You check the news. It is one hundred years in the future. An entity known as The Regime has taken full power over the globe, and The Regime has BANNED FUN. All forms of debauchery and whimsy have been outlawed, punishable by death. At the beginning, the sound of rifle fire resounded in the streets at dawn as the last Fun Enjoyers were rounded up by Agents of The Regime and shot for their crimes. Now, things are quiet, and the days are dreadful. Entertainment delivered to you in prepackaged, carefully curated servings: the TV shows, the Instagram reels, the happy hours, the short vacations. But none of it transcends the power of The Regime. Your fun is controlled, and therefore dead. The Regime is killing your soul.

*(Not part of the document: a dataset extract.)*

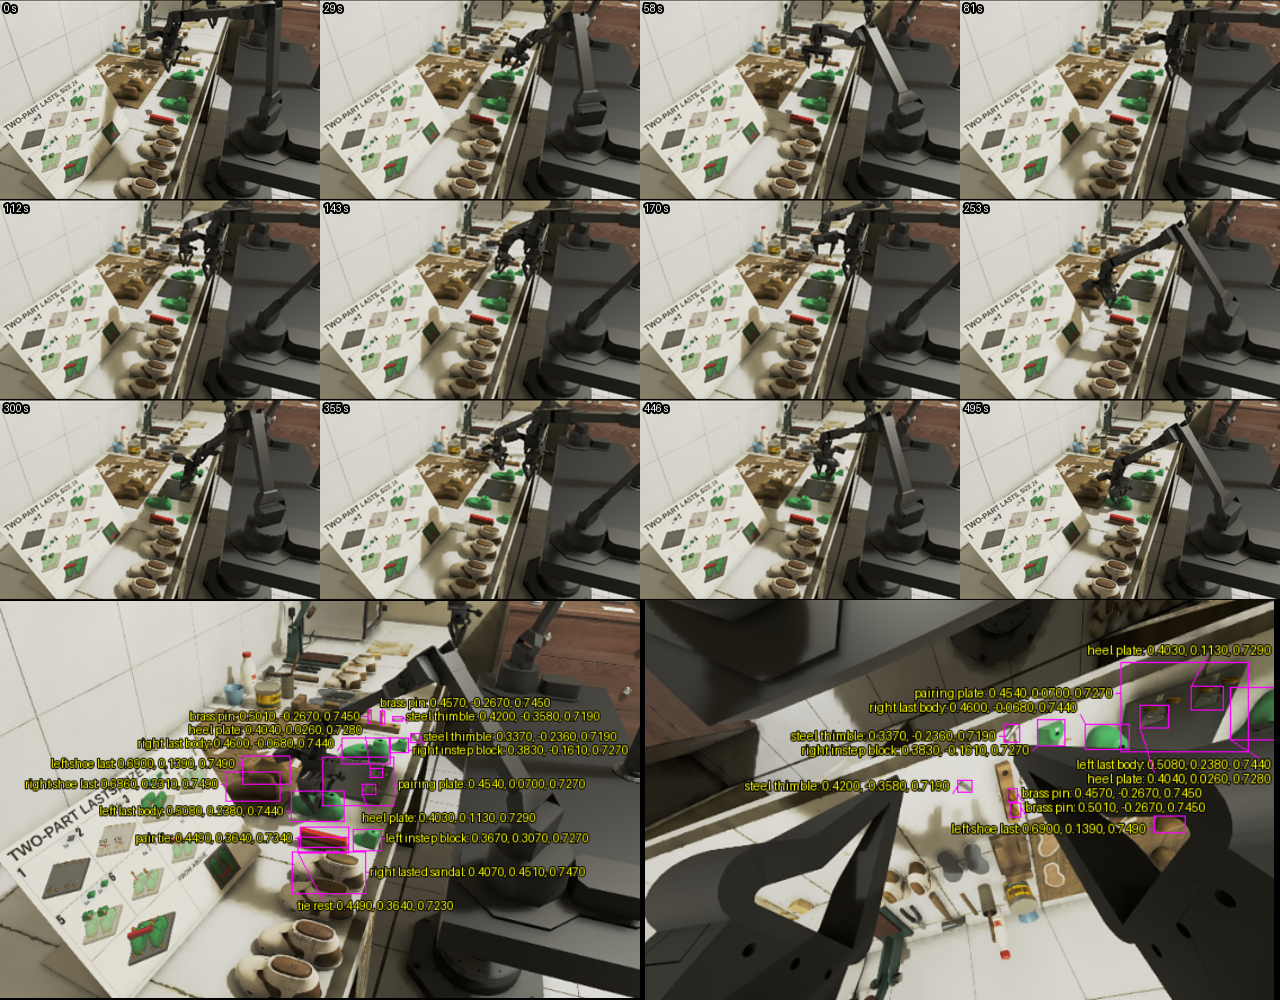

You cannot keep living like this. You decide to do something. You decide, for once, to have real fun, to seek something transcendent. This is the exact moment when you, the reader, receive this letter. You have completed the first step. We have been waiting for you this whole time. You read the letter with growing anticipation, finally realizing revolution growing within you.
iN ViNO VERiTAS, SEZ THE GREAT PHiLOSOPHER COPERNiCUS: iN WiNE THERE’S TRUTH. We the Dylanites hold that truth to be self-evident. This cabal founds its charter on an ancient Greek mystery cult from the city of Delphi active from 800 BCE to its strange and sudden dissolution on July 16, 1945, oddly coincident with the day of the Trinity atom bomb test. They were followers of Dionysus, the god not just of wine but also of human creativity, who was indeed in some views a Promethean figure bringing the “spark” of intelligence to man, making man suzerain over all beasts and lord of the creative. For his crimes aiding humanity to rival the gods, Dionysus was dismembered, and his body was scattered among the spring harvest.
Every year, the followers of Dionysus recreated this dismemberment in a staged, masked ritual that would eventually evolve into the first forms of theater as we know it today. It was a rite of supreme importance: the drunken revelry enabled humanity to achieve a higher form of being, to come closer to the god.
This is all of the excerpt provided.